The findings demonstrate that daily oral administration of L. fermentum LM1016 counters HFD-induced obesity through coordinated effects on host metabolic and inflammatory pathways. Enhanced BAT thermogenesis and energy expenditure appear linked to increased systemic bile acids and upregulation of hepatic bile acid synthesis, likely via suppression of intestinal FXR–FGF15 signaling. In adipose tissue, L. fermentum shifts transcriptional programs toward oxidative phosphorylation while dampening inflammatory pathways, aligning with improvements in systemic metabolic markers (glucose, insulin, leptin, cholesterol) and reduced CRP. The microbiome-derived metabolites, notably linoleic acid and vaccenic acid identified in L. fermentum supernatants, likely contribute to anti-adipogenic and anti-inflammatory effects, as validated in 3T3-L1 and RAW 264.7 cells. Together, these results address the initial hypothesis by establishing mechanistic links between a specific Lactobacillus strain, bile acid metabolism, adipose tissue bioenergetics, and systemic inflammation in the attenuation of diet-induced obesity.
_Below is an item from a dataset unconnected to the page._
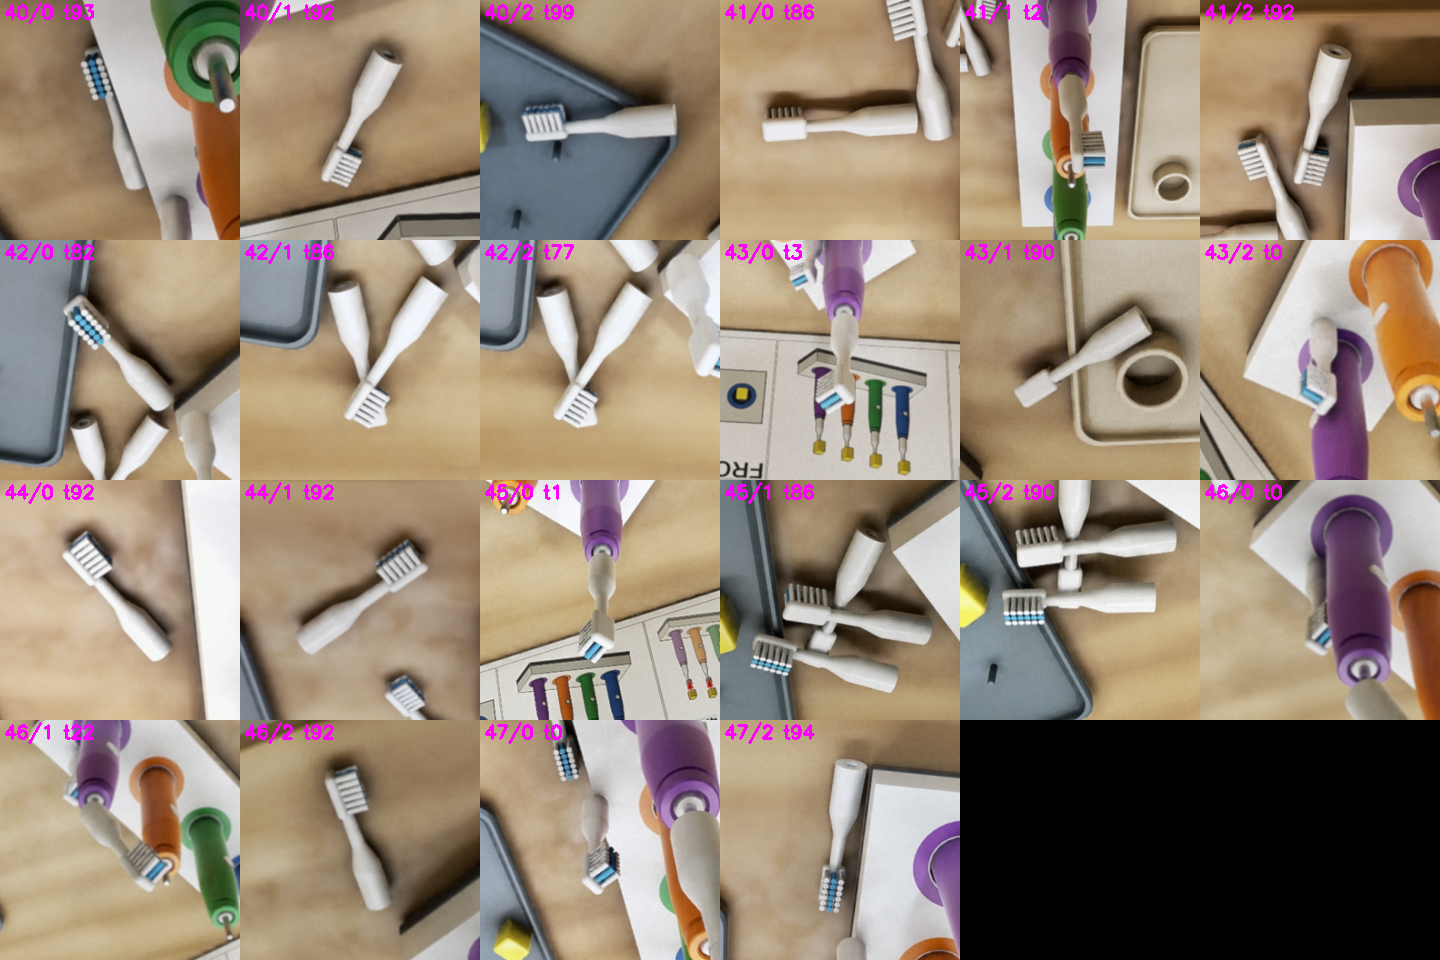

Administration of L. fermentum LM1016 protects against HFD-induced obesity, improves glucose tolerance, and lowers insulin, leptin, and cholesterol. Mechanistically, it enhances BAT thermogenesis via increased bile acids and hepatic bile acid synthesis (with suppression of intestinal FXR–FGF15 signaling), reduces hepatic steatosis by downregulating gluconeogenic/lipogenic programs, and promotes oxidative phosphorylation while suppressing inflammation in adipose tissue. L. fermentum produces metabolites (e.g., linoleic and vaccenic acids) that inhibit adipogenesis and inflammatory signaling in vitro, suggesting a metabolite-mediated component. These findings support L. fermentum LM1016 as a potential therapeutic for metabolic disorders. Future work could include: causal validation of specific metabolites in vivo; receptor/pathway dissection (e.g., TGR5, FXR) using knockout models; dose–response and durability studies; assessment of colonization dynamics; and translation to human clinical trials to evaluate efficacy and safety.

Explicit limitations were not detailed in the provided text. Potential considerations include reliance on a single mouse strain and HFD model, transient intestinal localization suggesting continued dosing is required, limited direct causal linkage between individual metabolites and in vivo effects, lack of microbiome compositional profiling beyond L. fermentum detection, and absence of human data.